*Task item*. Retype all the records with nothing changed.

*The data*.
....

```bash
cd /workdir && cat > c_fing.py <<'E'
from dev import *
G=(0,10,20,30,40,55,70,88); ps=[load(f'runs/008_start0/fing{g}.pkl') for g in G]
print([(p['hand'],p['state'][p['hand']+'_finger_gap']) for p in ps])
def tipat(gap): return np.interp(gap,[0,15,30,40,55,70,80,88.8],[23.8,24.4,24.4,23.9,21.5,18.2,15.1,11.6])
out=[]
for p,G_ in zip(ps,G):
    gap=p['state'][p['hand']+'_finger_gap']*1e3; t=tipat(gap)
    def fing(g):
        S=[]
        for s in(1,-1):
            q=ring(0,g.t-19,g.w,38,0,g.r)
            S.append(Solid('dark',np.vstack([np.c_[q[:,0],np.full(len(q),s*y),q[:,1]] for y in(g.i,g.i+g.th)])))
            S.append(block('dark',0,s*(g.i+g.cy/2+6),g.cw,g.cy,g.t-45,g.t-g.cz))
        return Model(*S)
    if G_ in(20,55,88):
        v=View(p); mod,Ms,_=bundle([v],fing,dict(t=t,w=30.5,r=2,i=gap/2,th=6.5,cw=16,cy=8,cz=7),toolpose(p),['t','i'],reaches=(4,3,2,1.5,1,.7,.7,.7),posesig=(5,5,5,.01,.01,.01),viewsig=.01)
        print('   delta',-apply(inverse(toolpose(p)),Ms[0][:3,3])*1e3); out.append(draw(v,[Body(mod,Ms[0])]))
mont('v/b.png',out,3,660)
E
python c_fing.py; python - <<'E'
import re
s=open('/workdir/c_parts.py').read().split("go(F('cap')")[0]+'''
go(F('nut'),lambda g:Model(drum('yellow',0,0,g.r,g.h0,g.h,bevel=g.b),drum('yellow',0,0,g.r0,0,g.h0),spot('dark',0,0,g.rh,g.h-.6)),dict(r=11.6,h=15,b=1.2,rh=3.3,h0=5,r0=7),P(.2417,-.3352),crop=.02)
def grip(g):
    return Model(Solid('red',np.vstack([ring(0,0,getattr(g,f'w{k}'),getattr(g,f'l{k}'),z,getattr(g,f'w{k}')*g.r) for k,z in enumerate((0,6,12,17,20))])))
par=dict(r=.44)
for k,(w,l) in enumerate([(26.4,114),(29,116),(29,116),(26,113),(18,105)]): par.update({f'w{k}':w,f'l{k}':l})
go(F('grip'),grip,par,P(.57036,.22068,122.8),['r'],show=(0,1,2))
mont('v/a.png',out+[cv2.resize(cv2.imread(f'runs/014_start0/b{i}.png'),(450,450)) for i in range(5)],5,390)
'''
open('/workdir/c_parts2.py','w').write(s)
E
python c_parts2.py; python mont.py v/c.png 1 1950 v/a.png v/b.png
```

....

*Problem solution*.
```bash
cd /workdir && cat > c_fing.py <<'E'
from dev import *
G=(0,10,20,30,40,55,70,88); ps=[load(f'runs/008_start0/fing{g}.pkl') for g in G]
print([(p['hand'],p['state'][p['hand']+'_finger_gap']) for p in ps])
def tipat(gap): return np.interp(gap,[0,15,30,40,55,70,80,88.8],[23.8,24.4,24.4,23.9,21.5,18.2,15.1,11.6])
out=[]
for p,G_ in zip(ps,G):
    gap=p['state'][p['hand']+'_finger_gap']*1e3; t=tipat(gap)
    def fing(g):
        S=[]
        for s in(1,-1):
            q=ring(0,g.t-19,g.w,38,0,g.r)
            S.append(Solid('dark',np.vstack([np.c_[q[:,0],np.full(len(q),s*y),q[:,1]] for y in(g.i,g.i+g.th)])))
            S.append(block('dark',0,s*(g.i+g.cy/2+6),g.cw,g.cy,g.t-45,g.t-g.cz))
        return Model(*S)
    if G_ in(20,55,88):
        v=View(p); mod,Ms,_=bundle([v],fing,dict(t=t,w=30.5,r=2,i=gap/2,th=6.5,cw=16,cy=8,cz=7),toolpose(p),['t','i'],reaches=(4,3,2,1.5,1,.7,.7,.7),posesig=(5,5,5,.01,.01,.01),viewsig=.01)
        print('   delta',-apply(inverse(toolpose(p)),Ms[0][:3,3])*1e3); out.append(draw(v,[Body(mod,Ms[0])]))
mont('v/b.png',out,3,660)
E
python c_fing.py; python - <<'E'
import re
s=open('/workdir/c_parts.py').read().split("go(F('cap')")[0]+'''
go(F('nut'),lambda g:Model(drum('yellow',0,0,g.r,g.h0,g.h,bevel=g.b),drum('yellow',0,0,g.r0,0,g.h0),spot('dark',0,0,g.rh,g.h-.6)),dict(r=11.6,h=15,b=1.2,rh=3.3,h0=5,r0=7),P(.2417,-.3352),crop=.02)
def grip(g):
    return Model(Solid('red',np.vstack([ring(0,0,getattr(g,f'w{k}'),getattr(g,f'l{k}'),z,getattr(g,f'w{k}')*g.r) for k,z in enumerate((0,6,12,17,20))])))
par=dict(r=.44)
for k,(w,l) in enumerate([(26.4,114),(29,116),(29,116),(26,113),(18,105)]): par.update({f'w{k}':w,f'l{k}':l})
go(F('grip'),grip,par,P(.57036,.22068,122.8),['r'],show=(0,1,2))
mont('v/a.png',out+[cv2.resize(cv2.imread(f'runs/014_start0/b{i}.png'),(450,450)) for i in range(5)],5,390)
'''
open('/workdir/c_parts2.py','w').write(s)
E
python c_parts2.py; python mont.py v/c.png 1 1950 v/a.png v/b.png
```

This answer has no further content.